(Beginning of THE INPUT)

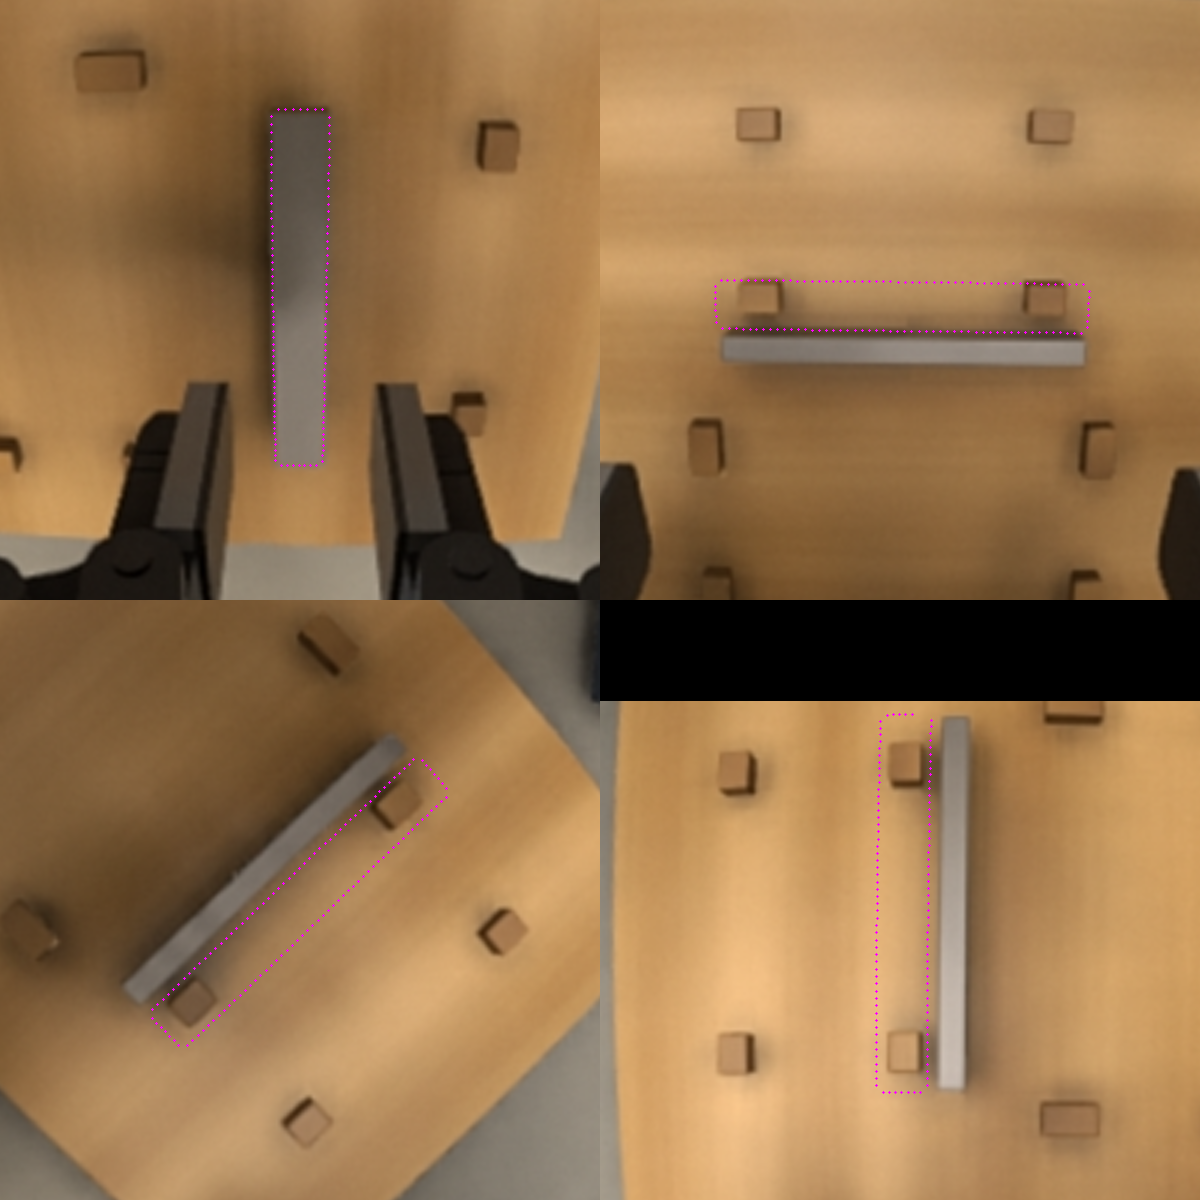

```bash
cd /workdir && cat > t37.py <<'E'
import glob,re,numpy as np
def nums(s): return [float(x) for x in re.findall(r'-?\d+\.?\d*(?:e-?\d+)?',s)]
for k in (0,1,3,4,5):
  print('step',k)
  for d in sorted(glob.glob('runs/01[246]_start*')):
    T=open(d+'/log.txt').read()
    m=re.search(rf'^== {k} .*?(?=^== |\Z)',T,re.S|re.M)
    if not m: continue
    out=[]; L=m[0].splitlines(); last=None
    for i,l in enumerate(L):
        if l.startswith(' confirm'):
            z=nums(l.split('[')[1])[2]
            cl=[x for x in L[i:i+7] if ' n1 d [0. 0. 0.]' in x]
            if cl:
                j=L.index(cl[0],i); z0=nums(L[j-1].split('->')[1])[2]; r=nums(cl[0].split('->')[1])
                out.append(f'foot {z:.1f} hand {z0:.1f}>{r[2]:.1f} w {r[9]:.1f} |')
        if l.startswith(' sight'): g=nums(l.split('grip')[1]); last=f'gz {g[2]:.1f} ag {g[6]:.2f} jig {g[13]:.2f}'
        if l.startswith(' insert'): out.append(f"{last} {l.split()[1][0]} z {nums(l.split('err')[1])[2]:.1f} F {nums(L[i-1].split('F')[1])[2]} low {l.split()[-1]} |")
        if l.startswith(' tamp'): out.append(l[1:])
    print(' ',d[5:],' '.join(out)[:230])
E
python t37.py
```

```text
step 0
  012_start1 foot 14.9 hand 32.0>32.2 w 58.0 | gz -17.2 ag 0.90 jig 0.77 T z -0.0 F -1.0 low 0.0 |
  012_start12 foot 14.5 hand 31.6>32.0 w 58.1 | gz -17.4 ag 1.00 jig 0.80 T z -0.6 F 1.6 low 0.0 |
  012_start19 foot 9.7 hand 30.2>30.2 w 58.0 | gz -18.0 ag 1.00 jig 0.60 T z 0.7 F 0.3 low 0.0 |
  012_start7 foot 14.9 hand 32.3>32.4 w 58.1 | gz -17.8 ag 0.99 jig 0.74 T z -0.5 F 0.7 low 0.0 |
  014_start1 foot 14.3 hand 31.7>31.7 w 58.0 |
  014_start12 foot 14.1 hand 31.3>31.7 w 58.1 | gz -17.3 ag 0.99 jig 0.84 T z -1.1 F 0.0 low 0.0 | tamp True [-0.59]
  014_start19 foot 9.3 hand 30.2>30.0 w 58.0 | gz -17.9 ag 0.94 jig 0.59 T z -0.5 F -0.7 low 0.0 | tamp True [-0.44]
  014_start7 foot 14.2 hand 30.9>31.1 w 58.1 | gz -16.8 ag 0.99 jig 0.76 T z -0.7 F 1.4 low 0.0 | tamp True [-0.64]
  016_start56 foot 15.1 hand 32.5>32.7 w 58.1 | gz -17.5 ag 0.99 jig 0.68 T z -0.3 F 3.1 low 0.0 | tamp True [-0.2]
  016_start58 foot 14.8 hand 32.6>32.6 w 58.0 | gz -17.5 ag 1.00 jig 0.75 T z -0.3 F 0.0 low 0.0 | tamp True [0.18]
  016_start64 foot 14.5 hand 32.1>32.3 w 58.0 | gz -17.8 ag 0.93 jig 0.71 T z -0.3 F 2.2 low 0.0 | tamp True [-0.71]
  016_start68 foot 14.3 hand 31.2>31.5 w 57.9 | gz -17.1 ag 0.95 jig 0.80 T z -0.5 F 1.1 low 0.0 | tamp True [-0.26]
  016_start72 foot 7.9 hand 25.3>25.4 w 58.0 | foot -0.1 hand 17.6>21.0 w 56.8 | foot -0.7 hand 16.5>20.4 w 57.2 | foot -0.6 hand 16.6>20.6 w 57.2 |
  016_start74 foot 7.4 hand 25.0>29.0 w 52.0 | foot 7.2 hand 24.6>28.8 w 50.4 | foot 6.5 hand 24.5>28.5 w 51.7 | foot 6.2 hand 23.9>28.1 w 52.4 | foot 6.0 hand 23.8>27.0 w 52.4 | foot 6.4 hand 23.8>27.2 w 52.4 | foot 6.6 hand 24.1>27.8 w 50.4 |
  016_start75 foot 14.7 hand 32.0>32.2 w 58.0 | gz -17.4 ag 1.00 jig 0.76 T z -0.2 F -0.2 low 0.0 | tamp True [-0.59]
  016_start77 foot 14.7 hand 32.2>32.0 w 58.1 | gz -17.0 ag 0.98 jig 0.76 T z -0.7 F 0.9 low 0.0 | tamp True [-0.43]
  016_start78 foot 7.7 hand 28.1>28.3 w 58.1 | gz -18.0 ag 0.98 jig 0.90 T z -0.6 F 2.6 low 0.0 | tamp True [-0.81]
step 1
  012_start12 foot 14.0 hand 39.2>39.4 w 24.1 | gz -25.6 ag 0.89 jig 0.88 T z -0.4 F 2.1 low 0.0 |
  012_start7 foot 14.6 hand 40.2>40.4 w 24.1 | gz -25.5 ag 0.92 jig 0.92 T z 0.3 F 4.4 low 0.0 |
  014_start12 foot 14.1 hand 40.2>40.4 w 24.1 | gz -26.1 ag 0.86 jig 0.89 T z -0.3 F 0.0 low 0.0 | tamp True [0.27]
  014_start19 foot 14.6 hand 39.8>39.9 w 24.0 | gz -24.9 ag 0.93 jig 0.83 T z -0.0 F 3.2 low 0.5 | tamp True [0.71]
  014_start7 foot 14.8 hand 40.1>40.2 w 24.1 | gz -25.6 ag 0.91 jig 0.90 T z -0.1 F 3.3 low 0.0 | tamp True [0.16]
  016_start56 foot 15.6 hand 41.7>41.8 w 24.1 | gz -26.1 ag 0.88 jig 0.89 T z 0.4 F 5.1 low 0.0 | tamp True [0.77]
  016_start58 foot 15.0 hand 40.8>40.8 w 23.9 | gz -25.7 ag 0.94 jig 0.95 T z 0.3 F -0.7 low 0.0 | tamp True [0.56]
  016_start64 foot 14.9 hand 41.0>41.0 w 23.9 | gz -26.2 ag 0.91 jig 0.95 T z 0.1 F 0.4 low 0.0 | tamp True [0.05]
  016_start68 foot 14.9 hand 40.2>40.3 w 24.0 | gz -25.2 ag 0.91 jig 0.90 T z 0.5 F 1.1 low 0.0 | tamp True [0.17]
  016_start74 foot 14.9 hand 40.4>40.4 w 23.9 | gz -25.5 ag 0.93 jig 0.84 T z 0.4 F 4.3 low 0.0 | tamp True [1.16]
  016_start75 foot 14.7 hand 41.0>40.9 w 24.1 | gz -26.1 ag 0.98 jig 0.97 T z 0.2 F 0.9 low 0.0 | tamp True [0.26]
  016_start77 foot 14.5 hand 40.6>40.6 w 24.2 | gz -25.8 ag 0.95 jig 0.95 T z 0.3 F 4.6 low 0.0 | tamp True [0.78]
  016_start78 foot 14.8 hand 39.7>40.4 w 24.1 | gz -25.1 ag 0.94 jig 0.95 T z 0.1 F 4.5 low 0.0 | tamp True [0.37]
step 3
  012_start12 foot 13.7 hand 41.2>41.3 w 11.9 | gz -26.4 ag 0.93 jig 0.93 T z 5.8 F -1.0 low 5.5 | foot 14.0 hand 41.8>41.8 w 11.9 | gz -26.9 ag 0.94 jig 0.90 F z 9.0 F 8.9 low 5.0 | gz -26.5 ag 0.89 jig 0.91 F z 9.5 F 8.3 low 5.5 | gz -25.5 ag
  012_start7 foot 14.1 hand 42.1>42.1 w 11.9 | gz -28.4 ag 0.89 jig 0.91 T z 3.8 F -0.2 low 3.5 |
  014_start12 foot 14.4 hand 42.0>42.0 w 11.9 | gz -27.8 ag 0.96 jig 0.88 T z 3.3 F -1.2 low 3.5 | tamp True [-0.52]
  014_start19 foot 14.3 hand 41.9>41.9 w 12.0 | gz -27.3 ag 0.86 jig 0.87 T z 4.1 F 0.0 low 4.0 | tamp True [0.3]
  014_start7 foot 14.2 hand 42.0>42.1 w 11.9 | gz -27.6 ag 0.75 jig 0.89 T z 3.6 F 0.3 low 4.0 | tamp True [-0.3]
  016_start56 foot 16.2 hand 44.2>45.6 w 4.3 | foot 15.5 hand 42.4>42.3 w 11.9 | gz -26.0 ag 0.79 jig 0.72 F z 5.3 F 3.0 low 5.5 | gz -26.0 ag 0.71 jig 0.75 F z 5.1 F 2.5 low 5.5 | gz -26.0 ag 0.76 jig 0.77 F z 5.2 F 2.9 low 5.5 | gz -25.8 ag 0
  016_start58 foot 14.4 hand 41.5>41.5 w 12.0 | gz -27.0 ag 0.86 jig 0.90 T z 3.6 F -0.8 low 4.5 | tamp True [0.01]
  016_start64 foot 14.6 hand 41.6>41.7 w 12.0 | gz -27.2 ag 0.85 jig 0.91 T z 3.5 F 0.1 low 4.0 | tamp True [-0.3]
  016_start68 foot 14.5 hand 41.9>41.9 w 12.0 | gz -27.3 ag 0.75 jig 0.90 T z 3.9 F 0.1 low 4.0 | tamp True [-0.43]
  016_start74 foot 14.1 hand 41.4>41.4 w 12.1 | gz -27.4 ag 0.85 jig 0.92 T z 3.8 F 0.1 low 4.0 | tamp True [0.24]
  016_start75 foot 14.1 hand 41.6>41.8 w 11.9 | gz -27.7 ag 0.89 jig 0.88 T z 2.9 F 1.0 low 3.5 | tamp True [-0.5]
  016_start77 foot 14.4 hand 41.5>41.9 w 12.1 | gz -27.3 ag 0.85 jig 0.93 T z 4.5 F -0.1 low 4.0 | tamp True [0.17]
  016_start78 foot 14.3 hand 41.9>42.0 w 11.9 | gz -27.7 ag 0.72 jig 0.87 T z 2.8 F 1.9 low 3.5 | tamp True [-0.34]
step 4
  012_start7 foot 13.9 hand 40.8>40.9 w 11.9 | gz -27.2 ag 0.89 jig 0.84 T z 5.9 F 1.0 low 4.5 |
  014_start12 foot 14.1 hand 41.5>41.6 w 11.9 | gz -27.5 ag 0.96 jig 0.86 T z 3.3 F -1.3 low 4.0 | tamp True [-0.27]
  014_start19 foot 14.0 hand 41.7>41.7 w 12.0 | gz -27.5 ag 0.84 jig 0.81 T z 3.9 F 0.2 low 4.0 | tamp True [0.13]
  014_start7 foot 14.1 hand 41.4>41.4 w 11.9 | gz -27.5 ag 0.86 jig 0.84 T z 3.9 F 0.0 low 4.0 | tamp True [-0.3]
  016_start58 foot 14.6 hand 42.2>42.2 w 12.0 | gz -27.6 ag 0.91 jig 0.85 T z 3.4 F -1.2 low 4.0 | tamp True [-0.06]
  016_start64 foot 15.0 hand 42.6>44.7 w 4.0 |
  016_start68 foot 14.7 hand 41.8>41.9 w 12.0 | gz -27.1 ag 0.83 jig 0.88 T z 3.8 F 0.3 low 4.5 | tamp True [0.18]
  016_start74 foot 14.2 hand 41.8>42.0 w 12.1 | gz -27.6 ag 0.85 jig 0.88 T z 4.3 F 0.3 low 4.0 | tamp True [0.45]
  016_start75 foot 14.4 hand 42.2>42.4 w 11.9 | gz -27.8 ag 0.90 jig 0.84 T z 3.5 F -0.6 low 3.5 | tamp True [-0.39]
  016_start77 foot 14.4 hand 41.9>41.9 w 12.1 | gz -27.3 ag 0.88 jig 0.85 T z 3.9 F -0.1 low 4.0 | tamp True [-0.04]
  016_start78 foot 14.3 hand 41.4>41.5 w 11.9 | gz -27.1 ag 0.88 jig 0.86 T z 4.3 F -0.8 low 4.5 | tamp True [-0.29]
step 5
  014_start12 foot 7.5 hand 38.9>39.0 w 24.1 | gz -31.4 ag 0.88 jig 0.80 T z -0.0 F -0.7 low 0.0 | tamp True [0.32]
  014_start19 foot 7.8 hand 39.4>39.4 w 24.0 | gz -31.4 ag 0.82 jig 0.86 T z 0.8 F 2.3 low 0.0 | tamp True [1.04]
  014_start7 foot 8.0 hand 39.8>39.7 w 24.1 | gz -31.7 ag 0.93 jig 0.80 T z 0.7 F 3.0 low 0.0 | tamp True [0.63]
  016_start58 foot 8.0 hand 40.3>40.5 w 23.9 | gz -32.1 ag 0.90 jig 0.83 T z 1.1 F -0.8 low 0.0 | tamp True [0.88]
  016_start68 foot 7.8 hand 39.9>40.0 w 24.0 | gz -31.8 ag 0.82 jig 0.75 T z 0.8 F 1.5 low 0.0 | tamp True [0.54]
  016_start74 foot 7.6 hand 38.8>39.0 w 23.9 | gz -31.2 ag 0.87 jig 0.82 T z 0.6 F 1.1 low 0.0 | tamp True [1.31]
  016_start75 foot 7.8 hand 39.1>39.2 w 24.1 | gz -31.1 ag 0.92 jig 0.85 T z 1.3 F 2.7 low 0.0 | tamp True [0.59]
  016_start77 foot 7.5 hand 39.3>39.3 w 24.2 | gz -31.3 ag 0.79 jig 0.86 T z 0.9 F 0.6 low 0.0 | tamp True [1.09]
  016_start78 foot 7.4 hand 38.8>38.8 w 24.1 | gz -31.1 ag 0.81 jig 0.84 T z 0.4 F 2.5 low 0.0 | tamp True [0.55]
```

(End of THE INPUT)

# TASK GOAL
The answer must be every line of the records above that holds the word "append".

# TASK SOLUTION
                out.append(f'foot {z:.1f} hand {z0:.1f}>{r[2]:.1f} w {r[9]:.1f} |')
        if l.startswith(' insert'): out.append(f"{last} {l.split()[1][0]} z {nums(l.split('err')[1])[2]:.1f} F {nums(L[i-1].split('F')[1])[2]} low {l.split()[-1]} |")
        if l.startswith(' tamp'): out.append(l[1:])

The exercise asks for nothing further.